D. Keaslian Penelitian
Penelitian mengenai kajian DRPs pada pasien diabetes melitus pernah
dilakukan sebelumnya oleh :
1.
Artemisia (2005) yang berjudul Kajian Drug Related Problems pada Pasien
Diabetes Melitus Tipe 2-Hipertensi di RS Panti Rapih Yogyakarta. Metode
yang digunakan adalah retrospektif menggunakan data rekam medik pada 34
pasien DM tipe 2-Hipertensi periode Juli 2003-Desember 2003.
2.
Utami (2009) yang berjudul Kajian Drug Related Problems pada Pasien
Diabetes Melitus yang di Rawat Inap di RSU Kanujoso Djatiwibowo
Balikpapan pada Bulan Oktober-Desember 2005. Metode yang digunakan
adalah deskriptif evaluatif secara prospektif pada 44 pasien DM.
3.
Rocha dkk (2012) melakukan penelitian prospektif tentang peningkatan
perawatan kesehatan bagi pasien DM tipe 2 pada populasi usia lanjut yang
tinggal di Aracaju, Brazil. Penelitian ini mengidentifikasi kejadian drug
related problems aktual dan potensial serta kualitas hidup pada 117 pasien
DM tipe 2 usia lanjut.
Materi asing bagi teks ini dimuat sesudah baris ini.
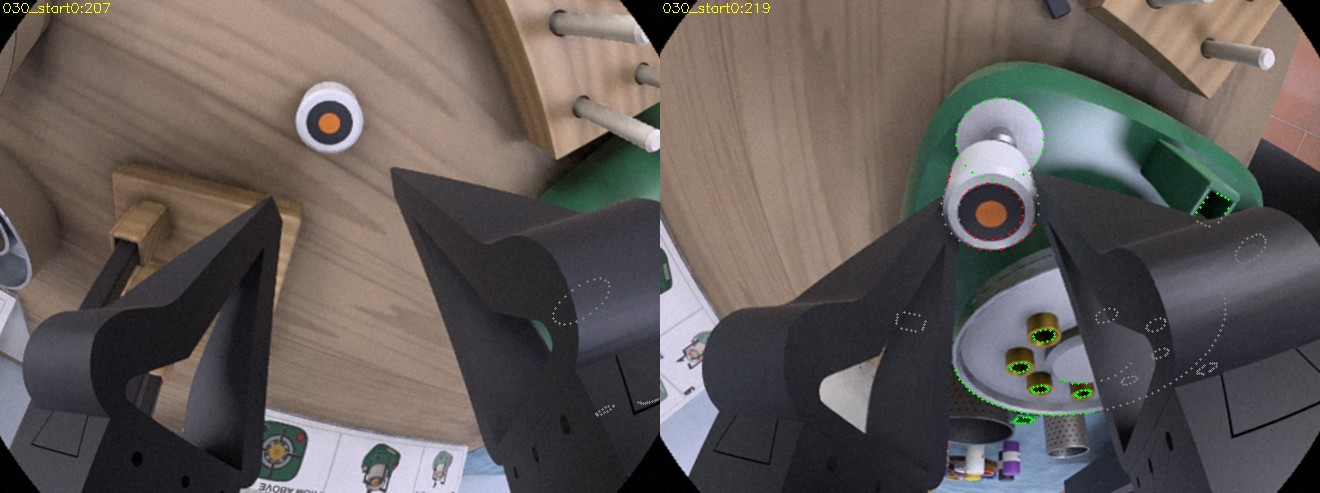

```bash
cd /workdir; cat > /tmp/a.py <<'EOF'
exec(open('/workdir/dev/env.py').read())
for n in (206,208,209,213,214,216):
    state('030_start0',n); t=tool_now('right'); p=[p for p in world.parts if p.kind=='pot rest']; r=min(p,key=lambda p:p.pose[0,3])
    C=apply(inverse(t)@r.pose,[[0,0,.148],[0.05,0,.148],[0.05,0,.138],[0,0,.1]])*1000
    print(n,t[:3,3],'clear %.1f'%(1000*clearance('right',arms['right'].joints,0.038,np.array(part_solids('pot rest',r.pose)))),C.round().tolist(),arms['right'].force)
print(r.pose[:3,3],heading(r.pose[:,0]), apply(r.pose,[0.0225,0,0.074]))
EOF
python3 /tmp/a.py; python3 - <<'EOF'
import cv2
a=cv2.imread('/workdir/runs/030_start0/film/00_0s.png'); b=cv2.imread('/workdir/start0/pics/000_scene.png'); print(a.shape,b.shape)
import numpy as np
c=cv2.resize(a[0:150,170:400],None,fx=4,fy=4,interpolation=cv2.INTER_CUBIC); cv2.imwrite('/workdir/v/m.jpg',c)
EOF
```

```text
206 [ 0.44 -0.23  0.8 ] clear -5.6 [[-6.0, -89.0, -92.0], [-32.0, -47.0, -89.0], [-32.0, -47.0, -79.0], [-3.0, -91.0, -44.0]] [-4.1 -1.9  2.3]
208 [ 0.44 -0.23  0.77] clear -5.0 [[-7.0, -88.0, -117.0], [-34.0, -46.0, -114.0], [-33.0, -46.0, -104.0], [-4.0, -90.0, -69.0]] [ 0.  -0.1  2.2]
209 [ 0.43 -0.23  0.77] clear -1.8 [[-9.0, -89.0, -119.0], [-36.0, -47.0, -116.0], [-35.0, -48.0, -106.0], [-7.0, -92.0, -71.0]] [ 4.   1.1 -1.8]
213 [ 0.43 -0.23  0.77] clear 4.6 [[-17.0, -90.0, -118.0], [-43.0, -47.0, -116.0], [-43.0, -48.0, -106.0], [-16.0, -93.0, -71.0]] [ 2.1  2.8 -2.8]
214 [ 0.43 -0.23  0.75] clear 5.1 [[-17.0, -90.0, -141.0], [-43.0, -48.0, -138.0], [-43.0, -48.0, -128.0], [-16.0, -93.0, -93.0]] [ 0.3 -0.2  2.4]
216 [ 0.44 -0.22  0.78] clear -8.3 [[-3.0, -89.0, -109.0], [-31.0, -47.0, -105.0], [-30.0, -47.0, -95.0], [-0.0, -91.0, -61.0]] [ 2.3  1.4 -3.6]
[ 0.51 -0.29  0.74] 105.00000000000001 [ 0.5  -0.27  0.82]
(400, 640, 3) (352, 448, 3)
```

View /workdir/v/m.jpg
Penelitian ini tidak mencari hubungan antara kejadian
DRPs dengan kualitas hidup pasien.
Penelitian yang dilakukan sekarang berbeda dengan penelitian sebelumnya
karena penelitian ini mengidentifikasi kejadian DRPs dan menilai kualitas hidup
7
serta menilai bagaimana hubungan antara DRPs dengan kualitas hidup pasien usia
lanjut dengan DM tipe 2 di Poliklinik Geriatri RSUP Dr. Sardjito Yogyakarta.
E. Manfaat Penelitian
1.
Memberikan informasi tentang kejadian DRPs dan gambaran kualitas
hidup pada pasien DM tipe 2 di Poliklinik Geriatri RSUP Dr. Sardjito
Yogyakarta.
2.
Hasil penelitian ini diharapkan dapat memberikan informasi bagi tenaga
medis tentang hubungan antara DRPs dengan kualitas hidup pada pasien
DM tipe 2 di Poliklinik Geriatri RSUP Dr. Sardjito Yogyakarta.
3.
Setelah mengetahui pengaruh DRPs terhadap kualitas hidup pada pasien
DM tipe 2 di Poliklinik Geriatri RSUP Dr. Sardjito Yogyakarta,
diharapkan menjadi masukan dalam menentukan arah kebijakan dan
pelayanan yang lebih baik di masa yang akan datang.